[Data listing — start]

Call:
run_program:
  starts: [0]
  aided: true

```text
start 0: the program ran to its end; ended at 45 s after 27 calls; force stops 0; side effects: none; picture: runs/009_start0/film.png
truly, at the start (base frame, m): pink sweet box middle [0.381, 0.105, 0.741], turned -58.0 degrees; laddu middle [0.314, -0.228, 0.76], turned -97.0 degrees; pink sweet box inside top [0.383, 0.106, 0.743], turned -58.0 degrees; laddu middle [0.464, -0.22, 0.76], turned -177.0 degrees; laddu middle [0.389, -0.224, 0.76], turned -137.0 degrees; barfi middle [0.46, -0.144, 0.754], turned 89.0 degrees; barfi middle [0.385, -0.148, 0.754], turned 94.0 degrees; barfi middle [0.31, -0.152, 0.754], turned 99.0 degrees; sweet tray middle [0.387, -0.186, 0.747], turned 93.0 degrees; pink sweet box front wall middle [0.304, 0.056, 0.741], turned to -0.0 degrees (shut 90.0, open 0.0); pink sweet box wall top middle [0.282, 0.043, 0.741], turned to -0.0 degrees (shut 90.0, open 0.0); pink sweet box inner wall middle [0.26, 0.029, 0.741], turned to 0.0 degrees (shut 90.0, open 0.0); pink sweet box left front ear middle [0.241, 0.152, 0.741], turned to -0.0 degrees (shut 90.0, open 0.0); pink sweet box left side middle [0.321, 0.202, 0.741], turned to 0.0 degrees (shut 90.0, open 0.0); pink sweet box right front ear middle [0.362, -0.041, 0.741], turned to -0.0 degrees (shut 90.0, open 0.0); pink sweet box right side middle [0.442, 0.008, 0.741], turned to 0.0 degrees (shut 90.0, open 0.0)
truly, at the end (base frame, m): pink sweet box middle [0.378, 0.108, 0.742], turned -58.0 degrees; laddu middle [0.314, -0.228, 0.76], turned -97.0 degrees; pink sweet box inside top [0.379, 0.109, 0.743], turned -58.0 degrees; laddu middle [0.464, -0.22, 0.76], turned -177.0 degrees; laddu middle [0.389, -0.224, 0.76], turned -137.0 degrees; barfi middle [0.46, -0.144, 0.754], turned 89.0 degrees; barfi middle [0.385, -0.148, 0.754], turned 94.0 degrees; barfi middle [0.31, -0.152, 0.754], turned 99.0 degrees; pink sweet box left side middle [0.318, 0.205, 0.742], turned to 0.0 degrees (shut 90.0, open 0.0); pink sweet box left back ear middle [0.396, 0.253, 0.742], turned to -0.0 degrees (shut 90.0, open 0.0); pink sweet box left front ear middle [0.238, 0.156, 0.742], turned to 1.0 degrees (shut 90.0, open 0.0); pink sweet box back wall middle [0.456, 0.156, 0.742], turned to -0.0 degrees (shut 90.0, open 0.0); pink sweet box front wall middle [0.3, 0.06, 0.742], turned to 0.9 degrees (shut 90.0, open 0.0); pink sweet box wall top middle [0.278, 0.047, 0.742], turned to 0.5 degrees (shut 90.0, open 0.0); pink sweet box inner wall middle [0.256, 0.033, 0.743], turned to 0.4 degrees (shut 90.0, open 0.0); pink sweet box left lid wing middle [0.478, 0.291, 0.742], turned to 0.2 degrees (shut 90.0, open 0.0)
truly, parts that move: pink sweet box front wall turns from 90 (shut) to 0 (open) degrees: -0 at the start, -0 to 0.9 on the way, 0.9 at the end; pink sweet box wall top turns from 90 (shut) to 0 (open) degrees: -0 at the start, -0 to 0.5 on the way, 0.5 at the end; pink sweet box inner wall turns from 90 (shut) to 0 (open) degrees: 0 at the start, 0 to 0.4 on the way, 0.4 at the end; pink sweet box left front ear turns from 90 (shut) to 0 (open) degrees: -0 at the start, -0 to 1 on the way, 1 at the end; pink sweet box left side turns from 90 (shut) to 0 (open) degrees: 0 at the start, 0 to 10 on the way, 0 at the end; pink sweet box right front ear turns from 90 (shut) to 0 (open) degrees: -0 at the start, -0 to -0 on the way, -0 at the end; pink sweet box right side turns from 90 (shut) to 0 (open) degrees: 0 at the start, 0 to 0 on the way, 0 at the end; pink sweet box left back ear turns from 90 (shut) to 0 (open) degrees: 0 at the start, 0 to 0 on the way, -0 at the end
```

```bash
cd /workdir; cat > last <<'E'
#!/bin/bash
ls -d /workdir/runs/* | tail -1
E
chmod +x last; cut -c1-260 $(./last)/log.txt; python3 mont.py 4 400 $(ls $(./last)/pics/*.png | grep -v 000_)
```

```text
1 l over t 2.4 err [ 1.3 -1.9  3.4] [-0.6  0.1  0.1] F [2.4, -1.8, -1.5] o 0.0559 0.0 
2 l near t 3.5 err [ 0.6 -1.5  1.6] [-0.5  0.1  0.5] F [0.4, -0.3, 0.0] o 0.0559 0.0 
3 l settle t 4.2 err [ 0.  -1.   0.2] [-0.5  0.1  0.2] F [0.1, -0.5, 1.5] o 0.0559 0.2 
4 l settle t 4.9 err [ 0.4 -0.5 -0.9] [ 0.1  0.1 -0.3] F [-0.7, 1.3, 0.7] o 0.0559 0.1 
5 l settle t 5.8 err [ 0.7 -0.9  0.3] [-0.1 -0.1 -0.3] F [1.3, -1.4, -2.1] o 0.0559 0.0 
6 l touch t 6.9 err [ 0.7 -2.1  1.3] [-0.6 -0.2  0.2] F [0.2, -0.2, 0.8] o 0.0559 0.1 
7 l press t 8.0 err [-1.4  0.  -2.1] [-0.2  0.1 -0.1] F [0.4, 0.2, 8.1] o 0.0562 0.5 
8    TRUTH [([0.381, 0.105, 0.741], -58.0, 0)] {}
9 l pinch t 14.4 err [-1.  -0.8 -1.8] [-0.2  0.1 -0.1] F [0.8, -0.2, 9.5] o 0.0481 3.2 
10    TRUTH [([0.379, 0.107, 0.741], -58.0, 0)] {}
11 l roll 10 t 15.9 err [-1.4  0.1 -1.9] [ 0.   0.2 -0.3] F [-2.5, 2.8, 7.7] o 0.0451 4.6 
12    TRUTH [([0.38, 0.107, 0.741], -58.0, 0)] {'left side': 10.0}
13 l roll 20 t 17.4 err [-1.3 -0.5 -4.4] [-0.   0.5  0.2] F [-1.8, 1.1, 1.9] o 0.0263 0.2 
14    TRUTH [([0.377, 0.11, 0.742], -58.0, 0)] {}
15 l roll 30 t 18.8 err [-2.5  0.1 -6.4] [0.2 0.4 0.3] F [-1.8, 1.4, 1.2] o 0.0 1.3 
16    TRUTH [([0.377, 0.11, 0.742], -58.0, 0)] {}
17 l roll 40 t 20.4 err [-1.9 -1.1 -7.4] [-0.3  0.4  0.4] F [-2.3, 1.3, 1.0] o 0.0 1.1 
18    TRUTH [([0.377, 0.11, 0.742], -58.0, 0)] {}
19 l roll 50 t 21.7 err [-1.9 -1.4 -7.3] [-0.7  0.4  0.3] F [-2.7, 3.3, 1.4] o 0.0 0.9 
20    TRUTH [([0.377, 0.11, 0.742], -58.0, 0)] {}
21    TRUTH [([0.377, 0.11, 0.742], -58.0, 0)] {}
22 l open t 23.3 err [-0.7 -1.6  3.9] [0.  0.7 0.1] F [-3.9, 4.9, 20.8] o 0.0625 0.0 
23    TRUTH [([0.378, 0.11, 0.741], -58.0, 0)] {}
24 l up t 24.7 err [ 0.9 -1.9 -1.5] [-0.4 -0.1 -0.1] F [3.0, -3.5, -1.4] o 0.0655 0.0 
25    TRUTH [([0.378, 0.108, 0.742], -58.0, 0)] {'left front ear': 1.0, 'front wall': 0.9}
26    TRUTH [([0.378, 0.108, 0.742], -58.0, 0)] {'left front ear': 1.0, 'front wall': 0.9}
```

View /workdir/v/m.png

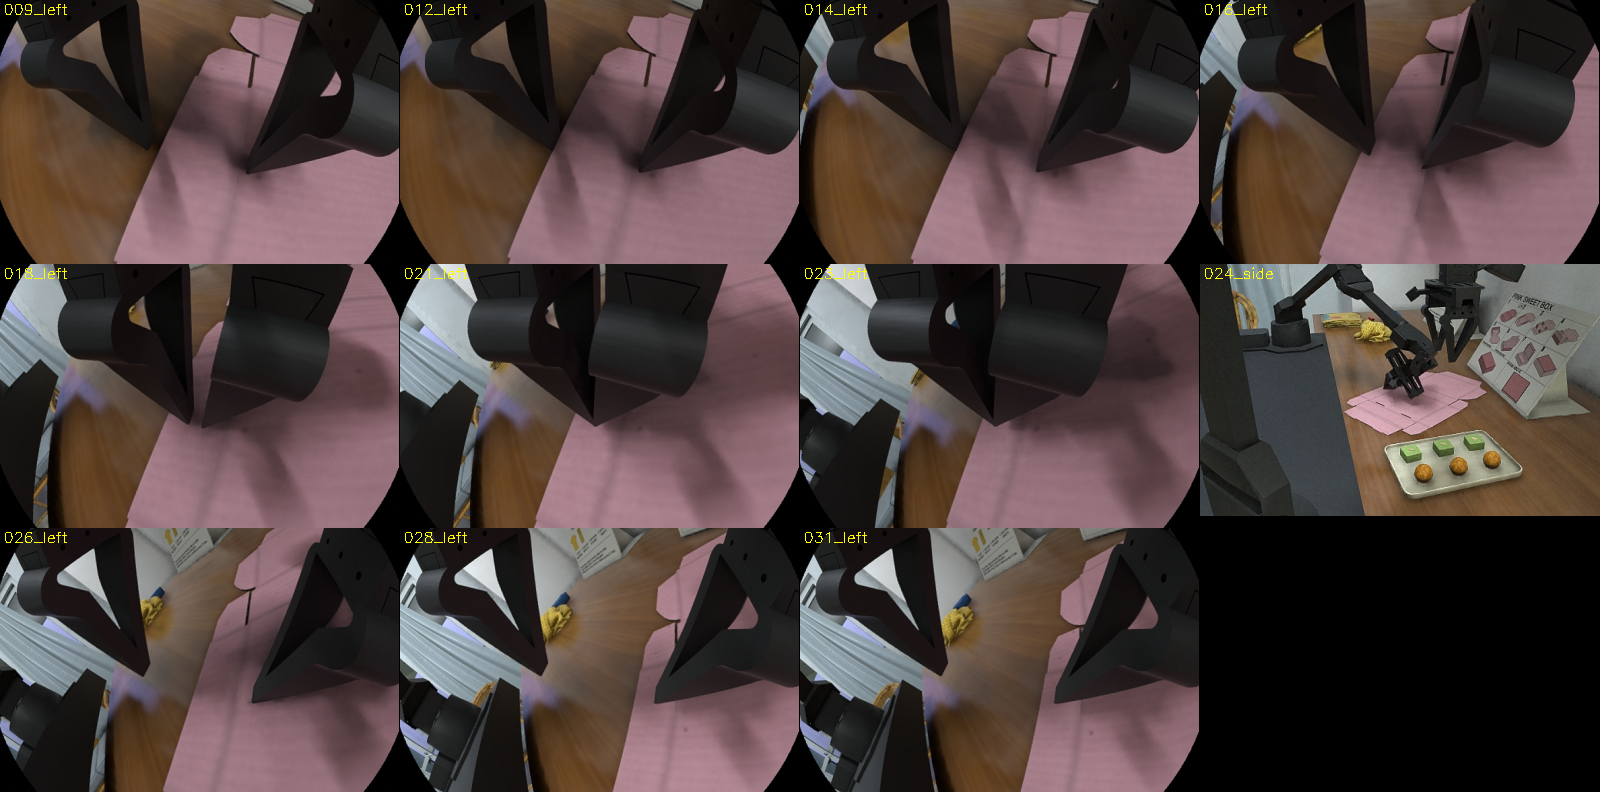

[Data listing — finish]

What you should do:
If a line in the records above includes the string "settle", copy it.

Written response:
3 l settle t 4.2 err [ 0.  -1.   0.2] [-0.5  0.1  0.2] F [0.1, -0.5, 1.5] o 0.0559 0.2 
4 l settle t 4.9 err [ 0.4 -0.5 -0.9] [ 0.1  0.1 -0.3] F [-0.7, 1.3, 0.7] o 0.0559 0.1 
5 l settle t 5.8 err [ 0.7 -0.9  0.3] [-0.1 -0.1 -0.3] F [1.3, -1.4, -2.1] o 0.0559 0.0 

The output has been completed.